In the context of the present disclosure, the computer program codes or related data may be carried by any suitable carrier to enable the device, apparatus or processor to perform various processes and operations as described above. Examples of the carrier include a signal, computer readable medium, and the like.

The computer readable medium may be a computer readable signal medium or a computer readable storage medium. A computer readable medium may include but not limited to an electronic, magnetic, optical, electromagnetic, infrared, or semiconductor system, apparatus, or device, or any suitable combination of the foregoing. More specific examples of the computer readable storage medium would include an electrical connection having one or more wires, a portable computer diskette, a hard disk, a random access memory (RAM) , a read-only memory (ROM) , an erasable programmable read-only memory (EPROM or Flash memory) , an optical fiber, a portable compact disc read-only memory (CD-ROM) , an optical storage device, a magnetic storage device, or any suitable combination of the foregoing. The term “non-transitory, ” as used herein, is a limitation of the medium itself (i.e., tangible, not a signal) as opposed to a limitation on data storage persistency (e.g., RAM vs. ROM) .

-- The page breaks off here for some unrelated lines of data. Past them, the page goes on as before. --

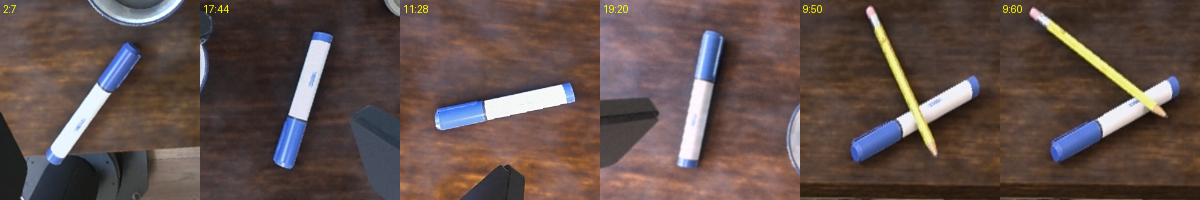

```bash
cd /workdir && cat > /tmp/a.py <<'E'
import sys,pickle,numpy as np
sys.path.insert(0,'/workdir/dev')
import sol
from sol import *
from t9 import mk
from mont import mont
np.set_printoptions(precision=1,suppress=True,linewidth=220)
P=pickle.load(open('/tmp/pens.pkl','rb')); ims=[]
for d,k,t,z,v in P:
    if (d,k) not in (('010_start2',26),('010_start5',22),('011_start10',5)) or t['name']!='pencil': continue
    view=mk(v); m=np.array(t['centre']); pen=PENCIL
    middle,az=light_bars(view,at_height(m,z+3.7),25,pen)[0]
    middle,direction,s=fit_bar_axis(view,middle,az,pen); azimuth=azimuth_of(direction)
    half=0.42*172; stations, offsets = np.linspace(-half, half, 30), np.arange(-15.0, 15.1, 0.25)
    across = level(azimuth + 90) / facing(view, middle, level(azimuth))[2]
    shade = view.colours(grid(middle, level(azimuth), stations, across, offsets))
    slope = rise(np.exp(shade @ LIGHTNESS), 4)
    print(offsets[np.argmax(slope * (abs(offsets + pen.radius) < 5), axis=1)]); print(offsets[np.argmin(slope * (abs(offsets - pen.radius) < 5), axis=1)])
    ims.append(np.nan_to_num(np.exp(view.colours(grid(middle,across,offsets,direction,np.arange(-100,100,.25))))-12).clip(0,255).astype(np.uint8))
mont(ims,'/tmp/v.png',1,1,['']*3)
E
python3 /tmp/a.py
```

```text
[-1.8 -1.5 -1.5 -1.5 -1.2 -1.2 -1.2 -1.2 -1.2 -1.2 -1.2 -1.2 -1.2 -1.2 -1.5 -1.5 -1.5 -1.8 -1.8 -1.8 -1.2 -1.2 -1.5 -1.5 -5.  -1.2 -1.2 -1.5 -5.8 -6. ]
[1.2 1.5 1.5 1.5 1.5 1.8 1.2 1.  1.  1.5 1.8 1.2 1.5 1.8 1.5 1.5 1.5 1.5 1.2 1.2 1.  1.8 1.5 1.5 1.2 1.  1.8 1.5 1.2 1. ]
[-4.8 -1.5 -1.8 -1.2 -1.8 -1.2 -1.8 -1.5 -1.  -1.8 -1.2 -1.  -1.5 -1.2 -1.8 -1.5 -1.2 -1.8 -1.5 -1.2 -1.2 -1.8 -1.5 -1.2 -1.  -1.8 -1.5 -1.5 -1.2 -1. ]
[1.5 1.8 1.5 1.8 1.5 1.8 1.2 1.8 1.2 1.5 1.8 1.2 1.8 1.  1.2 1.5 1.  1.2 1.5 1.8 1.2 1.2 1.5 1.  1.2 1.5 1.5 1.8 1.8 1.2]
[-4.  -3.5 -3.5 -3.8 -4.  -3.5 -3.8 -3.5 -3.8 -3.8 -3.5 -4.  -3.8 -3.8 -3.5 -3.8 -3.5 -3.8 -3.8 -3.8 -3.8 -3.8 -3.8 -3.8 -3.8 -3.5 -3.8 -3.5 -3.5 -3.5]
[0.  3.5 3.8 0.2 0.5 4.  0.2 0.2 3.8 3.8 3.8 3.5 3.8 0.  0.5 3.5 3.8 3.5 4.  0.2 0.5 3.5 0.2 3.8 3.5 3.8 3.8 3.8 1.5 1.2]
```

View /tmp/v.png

Further, while operations are depicted in a particular order, this should not be understood as requiring that such operations be performed in the particular order shown or in sequential order, or that all illustrated operations be performed, to achieve desirable results. In certain circumstances, multitasking and parallel processing may be advantageous. Likewise, while several specific implementation details are contained in the above discussions, these should not be construed as limitations on the scope of the present disclosure, but rather as descriptions of features that may be specific to particular embodiments. Certain features that are described in the context of separate embodiments may also be implemented in combination in a single embodiment. Conversely, various features that are described in the context of a single embodiment may also be implemented in multiple embodiments separately or in any suitable sub-combination.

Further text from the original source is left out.